When speaking at Asbury Baptist Church, Robinson described books in school libraries with references to the LGBTQ community as “filth” and said that this type of information should not be allowed in North Carolina schools.

State representatives Marcia Morey and Vernetta Alston of Durham County and representative Allison Dahle of Wake County spoke out against the lieutenant governor.

“Hate and name-calling has no place in the public discourse,” Morey said.

Alston said, “Events over the past week only motivate us to do more here to make things better.”

Dahle added, “Conversations that have happened in the past week are painful.”

Lillith Campos, vice-chair of the Onslow County LGBTQ Community Center also spoke out in response to Robinson’s remarks.

“First of all, I’m not filth. I’m a person just like anybody else. Those kind of comments kind of incite violence towards the LGBTQ community,” said Campos.

Jenna Franks was a transgender woman from Jacksonville who was murdered and found in February.

The FBI is still investigating the murder of Franks in what they describe as a possible hate crime.

Dennis Biancuzzo, executive director of the Onslow County LGBTQ Community Center remembers the case well.

“I believe that the FBI and the Jacksonville Police Department are doing what they can do to find the murderer of Jenna Franks,” Biancuzzo said.

Biancuzzo responded to Robinson’s remarks by saying, “I agree. If there are depictions of sexual activities within a book — and I don’t care what kind of book, whether it be a heteronormative book or an LGBTQ book — it doesn’t belong in our school system.
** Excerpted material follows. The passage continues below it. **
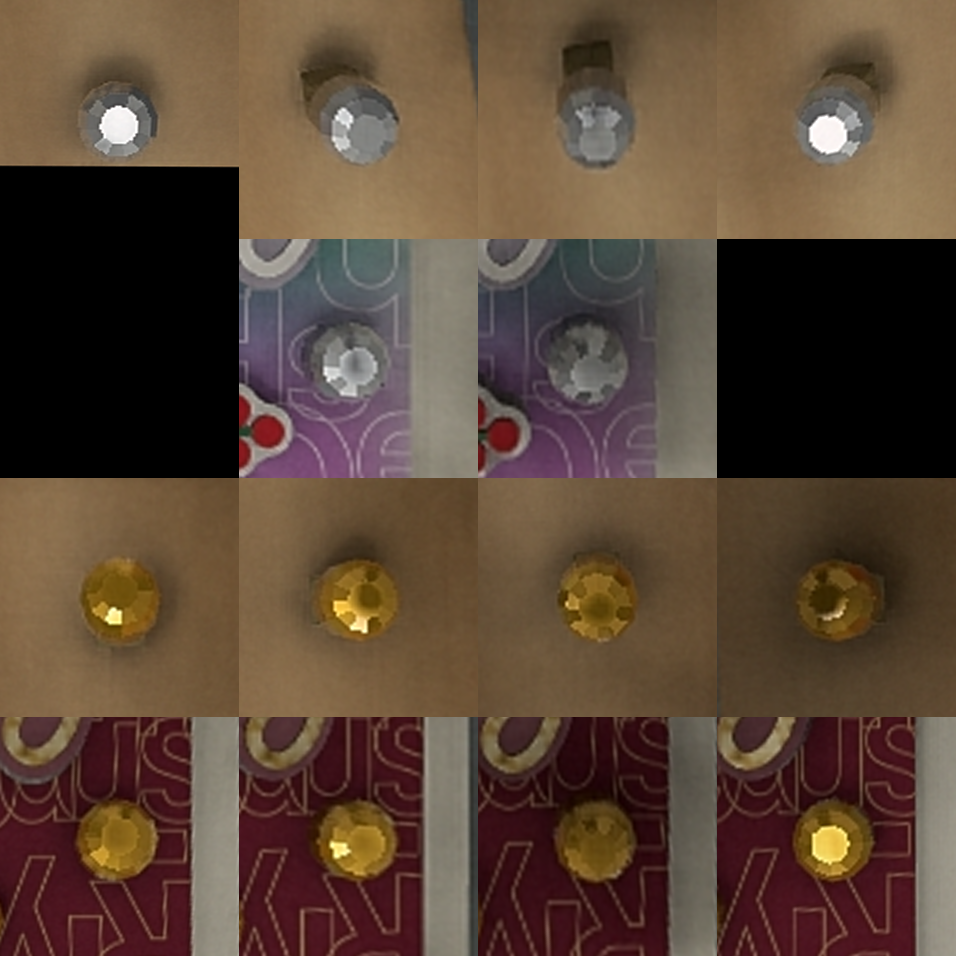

With that said, I do believe that there is a need for some type of education.”

Biancuzzo also called on Republican state representatives in Onslow County to speak out as well.

“Individually — one on one — when you sit down with them, they represent themselves as being caring people who want to be interested. But in all honesty, what I see is — many times — a fear that they will have other Republicans within the party put them down if they do follow through and show full representation.”

Dennis Biancuzzo, executive director of the Onslow County LGBTQ Community Center

Lt. Gov. Robinson held a press conference Tuesday afternoon refusing to resign from his position and saying he does not hate the LGBTQ community.